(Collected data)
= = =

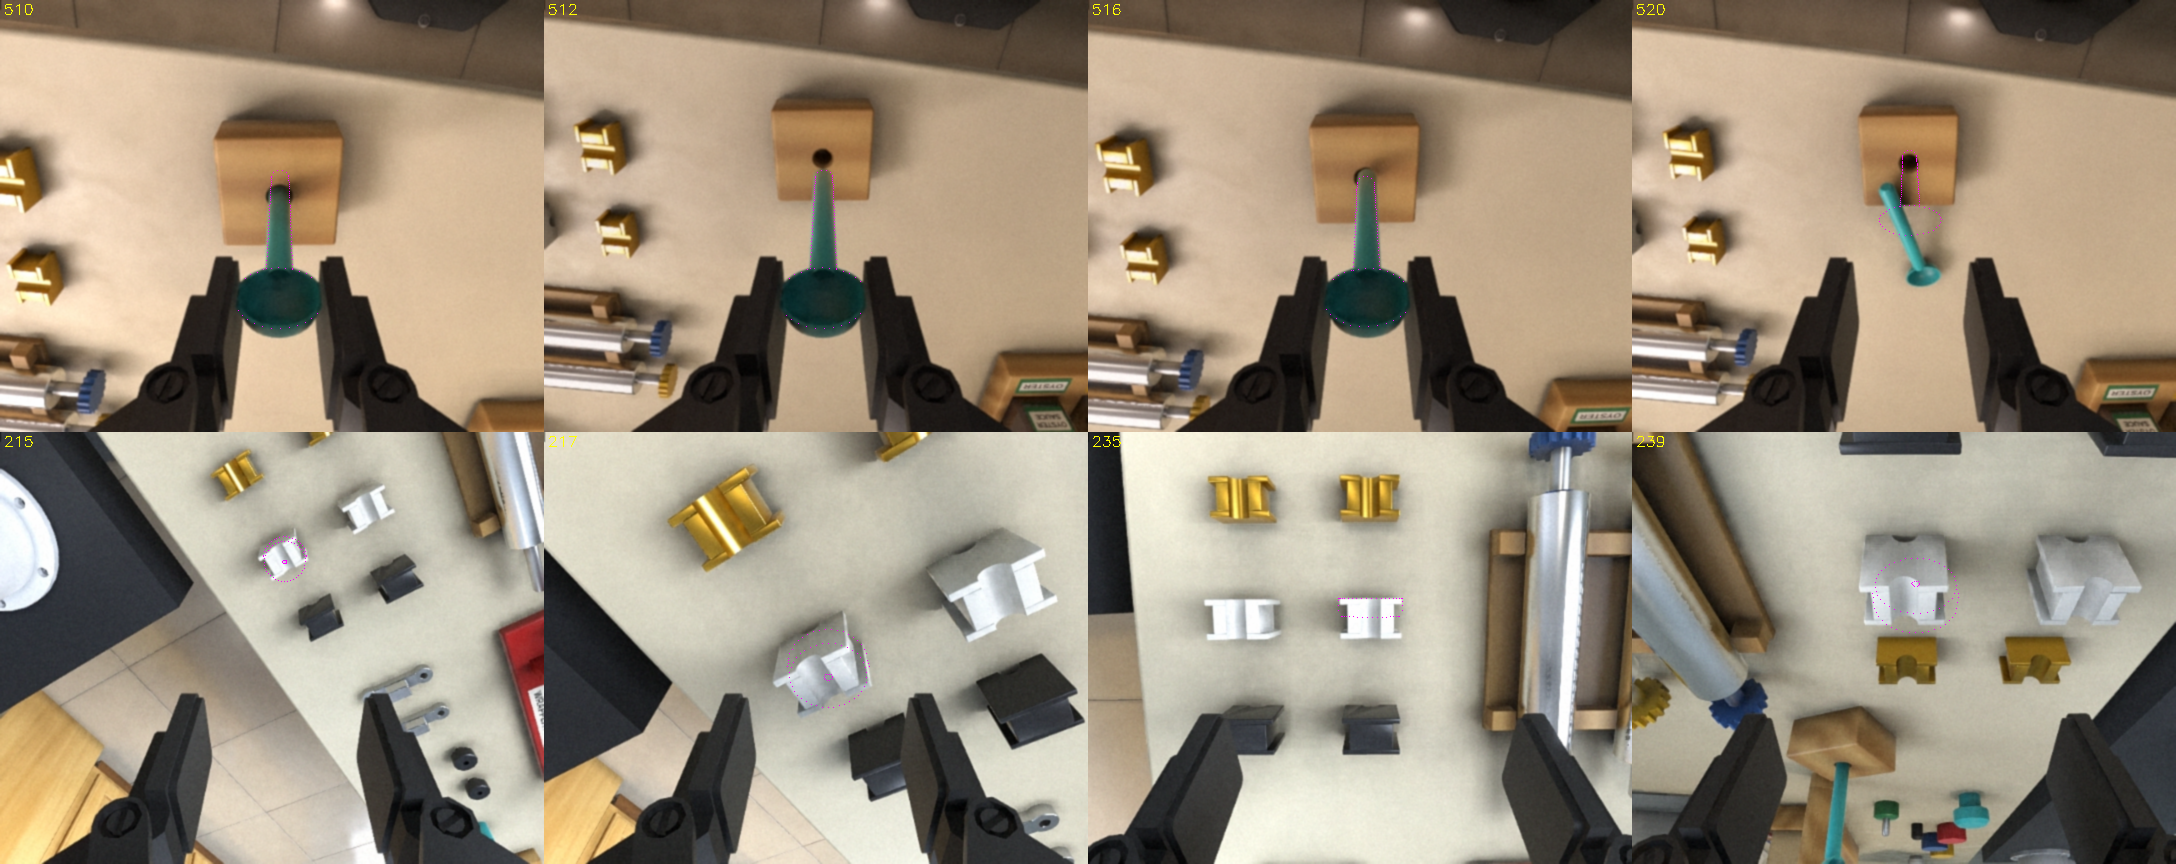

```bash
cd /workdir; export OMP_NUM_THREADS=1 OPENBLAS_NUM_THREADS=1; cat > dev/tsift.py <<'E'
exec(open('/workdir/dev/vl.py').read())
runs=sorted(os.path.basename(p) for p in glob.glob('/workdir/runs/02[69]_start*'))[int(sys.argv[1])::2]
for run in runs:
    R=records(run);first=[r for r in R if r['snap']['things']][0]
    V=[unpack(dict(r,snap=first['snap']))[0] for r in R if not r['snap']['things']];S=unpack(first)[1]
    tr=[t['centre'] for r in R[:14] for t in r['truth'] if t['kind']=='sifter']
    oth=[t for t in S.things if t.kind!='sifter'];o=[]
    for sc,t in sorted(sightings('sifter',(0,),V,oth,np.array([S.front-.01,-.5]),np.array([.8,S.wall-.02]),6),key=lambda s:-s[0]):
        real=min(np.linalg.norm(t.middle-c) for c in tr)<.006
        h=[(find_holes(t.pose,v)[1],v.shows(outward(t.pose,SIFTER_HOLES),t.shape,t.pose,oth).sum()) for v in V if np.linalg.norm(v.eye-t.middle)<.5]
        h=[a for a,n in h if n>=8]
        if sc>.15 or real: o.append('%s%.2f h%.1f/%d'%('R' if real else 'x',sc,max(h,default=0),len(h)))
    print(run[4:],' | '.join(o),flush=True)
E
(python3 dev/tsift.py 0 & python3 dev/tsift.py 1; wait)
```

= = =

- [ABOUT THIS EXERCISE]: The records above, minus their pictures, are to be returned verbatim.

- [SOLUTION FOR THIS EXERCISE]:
```bash
cd /workdir; export OMP_NUM_THREADS=1 OPENBLAS_NUM_THREADS=1; cat > dev/tsift.py <<'E'
exec(open('/workdir/dev/vl.py').read())
runs=sorted(os.path.basename(p) for p in glob.glob('/workdir/runs/02[69]_start*'))[int(sys.argv[1])::2]
for run in runs:
    R=records(run);first=[r for r in R if r['snap']['things']][0]
    V=[unpack(dict(r,snap=first['snap']))[0] for r in R if not r['snap']['things']];S=unpack(first)[1]
    tr=[t['centre'] for r in R[:14] for t in r['truth'] if t['kind']=='sifter']
    oth=[t for t in S.things if t.kind!='sifter'];o=[]
    for sc,t in sorted(sightings('sifter',(0,),V,oth,np.array([S.front-.01,-.5]),np.array([.8,S.wall-.02]),6),key=lambda s:-s[0]):
        real=min(np.linalg.norm(t.middle-c) for c in tr)<.006
        h=[(find_holes(t.pose,v)[1],v.shows(outward(t.pose,SIFTER_HOLES),t.shape,t.pose,oth).sum()) for v in V if np.linalg.norm(v.eye-t.middle)<.5]
        h=[a for a,n in h if n>=8]
        if sc>.15 or real: o.append('%s%.2f h%.1f/%d'%('R' if real else 'x',sc,max(h,default=0),len(h)))
    print(run[4:],' | '.join(o),flush=True)
E
(python3 dev/tsift.py 0 & python3 dev/tsift.py 1; wait)
```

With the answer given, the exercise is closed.